The effect of pre-cooling or per-cooling in athletes with a spinal cord injury: A systematic review and meta-analysis.

OBJECTIVES: For individuals with a spinal cord injury, thermoregulatory challenges presented by the environment are amplified, increasing the risk of exertional heat illness. Thus, this systematic review and meta-analysis aims to quantify the effects of pre- and per-cooling on core temperature (Tc), skin temperature (Tsk) and thermal sensation in participants with spinal cord injury and assess the influence of lesion level on the effects of cooling. DESIGN: Systematic review with meta-analysis. METHODS: Out of 2107 potential studies, 17 were identified via the inclusion criteria for a total of 145 research participants.

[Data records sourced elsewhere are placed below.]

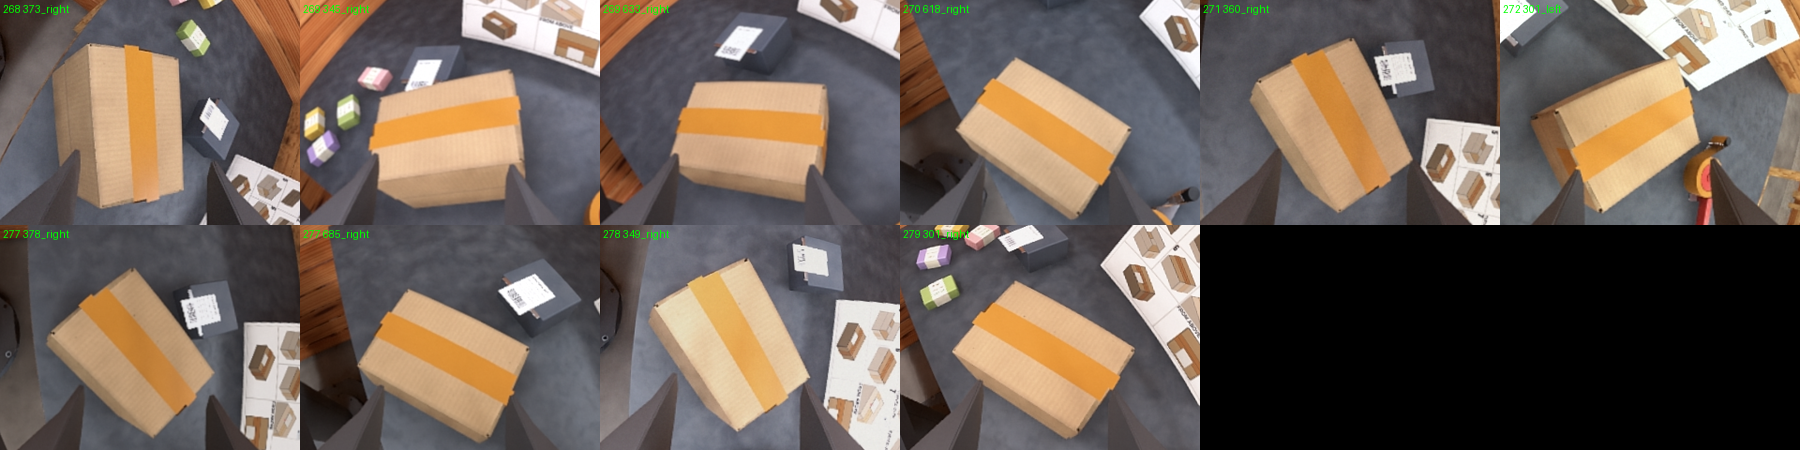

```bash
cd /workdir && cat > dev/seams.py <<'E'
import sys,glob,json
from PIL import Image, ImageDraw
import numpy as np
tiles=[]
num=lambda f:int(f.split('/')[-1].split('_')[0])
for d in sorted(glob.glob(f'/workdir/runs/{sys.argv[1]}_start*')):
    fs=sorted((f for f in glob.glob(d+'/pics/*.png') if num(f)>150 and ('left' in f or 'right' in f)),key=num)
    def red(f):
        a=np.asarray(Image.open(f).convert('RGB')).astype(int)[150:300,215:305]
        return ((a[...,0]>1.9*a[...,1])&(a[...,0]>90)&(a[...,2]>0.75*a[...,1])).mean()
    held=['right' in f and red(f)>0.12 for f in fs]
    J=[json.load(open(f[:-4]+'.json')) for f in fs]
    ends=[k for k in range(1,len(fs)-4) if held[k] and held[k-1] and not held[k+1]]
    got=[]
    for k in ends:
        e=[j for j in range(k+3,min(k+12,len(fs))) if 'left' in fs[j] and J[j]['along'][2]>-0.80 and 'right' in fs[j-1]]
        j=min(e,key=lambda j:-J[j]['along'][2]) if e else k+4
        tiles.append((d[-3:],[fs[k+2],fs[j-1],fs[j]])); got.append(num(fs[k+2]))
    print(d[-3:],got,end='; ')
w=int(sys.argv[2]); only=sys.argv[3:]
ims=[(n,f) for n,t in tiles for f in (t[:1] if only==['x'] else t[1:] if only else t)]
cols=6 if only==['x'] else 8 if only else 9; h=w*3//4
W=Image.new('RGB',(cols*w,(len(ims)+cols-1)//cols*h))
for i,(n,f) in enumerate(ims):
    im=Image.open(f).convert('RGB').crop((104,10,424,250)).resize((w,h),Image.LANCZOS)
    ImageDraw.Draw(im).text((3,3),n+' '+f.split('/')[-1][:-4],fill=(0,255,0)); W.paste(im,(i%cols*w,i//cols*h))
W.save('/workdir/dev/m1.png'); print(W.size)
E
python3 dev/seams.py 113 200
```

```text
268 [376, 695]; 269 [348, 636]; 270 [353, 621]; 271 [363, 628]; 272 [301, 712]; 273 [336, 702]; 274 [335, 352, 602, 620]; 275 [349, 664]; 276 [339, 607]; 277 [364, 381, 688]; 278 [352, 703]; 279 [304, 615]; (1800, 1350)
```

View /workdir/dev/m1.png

A total of 12 studies were included in the primary analysis of Tc; 9 included in the analysis of Tsk; and 9 included in the analysis of thermal perceptions. 15 experimental conditions were included in the secondary analysis of lesion level on the effects of cooling. RESULTS: Cooling reduced Tc (Hedges' g = 0.44; 95% confidence intervals 0.16, 0.72; p < 0.001), Tsk (Hedges' g = 1.11; 95% confidence intervals 0.56, 1.66; p < 0.002) and thermal sensation (Hedges' g = 0.60; 95% confidence intervals 0.27, 0.93; p < 0.001). Subgroup analysis revealed pre-cooling (Hedges' g = 0.92), reduced Tc to a greater extent than per-cooling (Hedges' g = 0.25; p = 0.020). The effect of lesion level on the effectiveness of cooling on Tc had a moderate, positive association (r = 0.518, p = 0.048). CONCLUSION: Pre-cooling may reduce Tc to a greater extent than per-cooling during subsequent exercise. Pre- and per-cooling can attenuate the increase in thermal strain in athletes with a spinal cord injury. The beneficial effects of cooling are greater in tetraplegic individuals.